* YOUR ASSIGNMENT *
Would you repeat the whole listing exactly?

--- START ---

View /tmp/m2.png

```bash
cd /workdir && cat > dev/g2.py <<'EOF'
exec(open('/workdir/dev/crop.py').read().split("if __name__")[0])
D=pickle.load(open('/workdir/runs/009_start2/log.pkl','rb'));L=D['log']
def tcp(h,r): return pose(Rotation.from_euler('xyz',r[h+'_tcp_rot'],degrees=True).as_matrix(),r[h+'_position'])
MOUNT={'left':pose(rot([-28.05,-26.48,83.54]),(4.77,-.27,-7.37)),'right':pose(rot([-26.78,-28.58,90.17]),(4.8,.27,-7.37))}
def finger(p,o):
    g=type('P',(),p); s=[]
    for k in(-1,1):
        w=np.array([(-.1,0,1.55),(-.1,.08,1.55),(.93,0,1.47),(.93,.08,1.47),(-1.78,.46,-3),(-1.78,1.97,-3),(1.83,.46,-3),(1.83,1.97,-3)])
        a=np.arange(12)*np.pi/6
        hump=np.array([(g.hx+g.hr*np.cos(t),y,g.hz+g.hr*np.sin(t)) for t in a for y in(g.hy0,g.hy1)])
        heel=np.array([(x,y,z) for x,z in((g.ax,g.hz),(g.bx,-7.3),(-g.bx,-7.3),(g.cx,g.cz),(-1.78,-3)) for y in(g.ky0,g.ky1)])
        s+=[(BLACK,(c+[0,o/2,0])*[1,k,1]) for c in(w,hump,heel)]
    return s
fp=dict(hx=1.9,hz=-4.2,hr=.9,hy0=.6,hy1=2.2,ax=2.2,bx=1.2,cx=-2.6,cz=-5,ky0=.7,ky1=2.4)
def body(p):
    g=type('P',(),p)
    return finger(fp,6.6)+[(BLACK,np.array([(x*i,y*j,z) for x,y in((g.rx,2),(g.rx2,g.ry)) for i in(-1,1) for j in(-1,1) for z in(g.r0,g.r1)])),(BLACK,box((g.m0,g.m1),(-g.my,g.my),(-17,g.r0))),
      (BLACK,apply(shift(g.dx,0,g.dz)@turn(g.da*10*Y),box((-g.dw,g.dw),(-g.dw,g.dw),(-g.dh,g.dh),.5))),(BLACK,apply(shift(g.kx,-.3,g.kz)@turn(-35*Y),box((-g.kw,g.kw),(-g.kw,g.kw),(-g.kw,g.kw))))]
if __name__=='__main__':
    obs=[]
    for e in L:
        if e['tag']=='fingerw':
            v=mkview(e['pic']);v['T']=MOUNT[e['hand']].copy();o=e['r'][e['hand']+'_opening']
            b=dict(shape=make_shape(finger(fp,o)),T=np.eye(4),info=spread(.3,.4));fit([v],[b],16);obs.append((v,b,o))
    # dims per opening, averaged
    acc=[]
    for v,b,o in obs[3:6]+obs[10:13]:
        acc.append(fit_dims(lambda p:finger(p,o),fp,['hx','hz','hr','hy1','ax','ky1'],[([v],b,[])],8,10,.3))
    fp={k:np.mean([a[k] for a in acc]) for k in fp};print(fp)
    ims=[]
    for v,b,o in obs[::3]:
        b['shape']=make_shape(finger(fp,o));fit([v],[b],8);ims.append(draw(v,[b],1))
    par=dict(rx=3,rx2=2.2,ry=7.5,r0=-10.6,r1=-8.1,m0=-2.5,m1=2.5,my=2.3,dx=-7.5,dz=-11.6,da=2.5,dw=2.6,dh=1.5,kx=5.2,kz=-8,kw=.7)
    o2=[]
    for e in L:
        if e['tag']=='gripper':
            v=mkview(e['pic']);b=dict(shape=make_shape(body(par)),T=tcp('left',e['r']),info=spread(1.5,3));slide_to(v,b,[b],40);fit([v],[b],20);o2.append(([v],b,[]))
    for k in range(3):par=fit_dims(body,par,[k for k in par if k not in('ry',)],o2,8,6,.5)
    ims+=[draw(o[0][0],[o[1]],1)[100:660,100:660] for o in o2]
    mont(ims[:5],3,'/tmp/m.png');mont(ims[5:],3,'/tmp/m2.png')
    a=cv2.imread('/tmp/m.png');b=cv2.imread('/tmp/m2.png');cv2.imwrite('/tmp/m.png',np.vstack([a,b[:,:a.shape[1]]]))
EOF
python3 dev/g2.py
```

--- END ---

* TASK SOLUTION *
View /tmp/m2.png

```bash
cd /workdir && cat > dev/g2.py <<'EOF'
exec(open('/workdir/dev/crop.py').read().split("if __name__")[0])
D=pickle.load(open('/workdir/runs/009_start2/log.pkl','rb'));L=D['log']
def tcp(h,r): return pose(Rotation.from_euler('xyz',r[h+'_tcp_rot'],degrees=True).as_matrix(),r[h+'_position'])
MOUNT={'left':pose(rot([-28.05,-26.48,83.54]),(4.77,-.27,-7.37)),'right':pose(rot([-26.78,-28.58,90.17]),(4.8,.27,-7.37))}
def finger(p,o):
    g=type('P',(),p); s=[]
    for k in(-1,1):
        w=np.array([(-.1,0,1.55),(-.1,.08,1.55),(.93,0,1.47),(.93,.08,1.47),(-1.78,.46,-3),(-1.78,1.97,-3),(1.83,.46,-3),(1.83,1.97,-3)])
        a=np.arange(12)*np.pi/6
        hump=np.array([(g.hx+g.hr*np.cos(t),y,g.hz+g.hr*np.sin(t)) for t in a for y in(g.hy0,g.hy1)])
        heel=np.array([(x,y,z) for x,z in((g.ax,g.hz),(g.bx,-7.3),(-g.bx,-7.3),(g.cx,g.cz),(-1.78,-3)) for y in(g.ky0,g.ky1)])
        s+=[(BLACK,(c+[0,o/2,0])*[1,k,1]) for c in(w,hump,heel)]
    return s
fp=dict(hx=1.9,hz=-4.2,hr=.9,hy0=.6,hy1=2.2,ax=2.2,bx=1.2,cx=-2.6,cz=-5,ky0=.7,ky1=2.4)
def body(p):
    g=type('P',(),p)
    return finger(fp,6.6)+[(BLACK,np.array([(x*i,y*j,z) for x,y in((g.rx,2),(g.rx2,g.ry)) for i in(-1,1) for j in(-1,1) for z in(g.r0,g.r1)])),(BLACK,box((g.m0,g.m1),(-g.my,g.my),(-17,g.r0))),
      (BLACK,apply(shift(g.dx,0,g.dz)@turn(g.da*10*Y),box((-g.dw,g.dw),(-g.dw,g.dw),(-g.dh,g.dh),.5))),(BLACK,apply(shift(g.kx,-.3,g.kz)@turn(-35*Y),box((-g.kw,g.kw),(-g.kw,g.kw),(-g.kw,g.kw))))]
if __name__=='__main__':
    obs=[]
    for e in L:
        if e['tag']=='fingerw':
            v=mkview(e['pic']);v['T']=MOUNT[e['hand']].copy();o=e['r'][e['hand']+'_opening']
            b=dict(shape=make_shape(finger(fp,o)),T=np.eye(4),info=spread(.3,.4));fit([v],[b],16);obs.append((v,b,o))
    # dims per opening, averaged
    acc=[]
    for v,b,o in obs[3:6]+obs[10:13]:
        acc.append(fit_dims(lambda p:finger(p,o),fp,['hx','hz','hr','hy1','ax','ky1'],[([v],b,[])],8,10,.3))
    fp={k:np.mean([a[k] for a in acc]) for k in fp};print(fp)
    ims=[]
    for v,b,o in obs[::3]:
        b['shape']=make_shape(finger(fp,o));fit([v],[b],8);ims.append(draw(v,[b],1))
    par=dict(rx=3,rx2=2.2,ry=7.5,r0=-10.6,r1=-8.1,m0=-2.5,m1=2.5,my=2.3,dx=-7.5,dz=-11.6,da=2.5,dw=2.6,dh=1.5,kx=5.2,kz=-8,kw=.7)
    o2=[]
    for e in L:
        if e['tag']=='gripper':
            v=mkview(e['pic']);b=dict(shape=make_shape(body(par)),T=tcp('left',e['r']),info=spread(1.5,3));slide_to(v,b,[b],40);fit([v],[b],20);o2.append(([v],b,[]))
    for k in range(3):par=fit_dims(body,par,[k for k in par if k not in('ry',)],o2,8,6,.5)
    ims+=[draw(o[0][0],[o[1]],1)[100:660,100:660] for o in o2]
    mont(ims[:5],3,'/tmp/m.png');mont(ims[5:],3,'/tmp/m2.png')
    a=cv2.imread('/tmp/m.png');b=cv2.imread('/tmp/m2.png');cv2.imwrite('/tmp/m.png',np.vstack([a,b[:,:a.shape[1]]]))
EOF
python3 dev/g2.py
```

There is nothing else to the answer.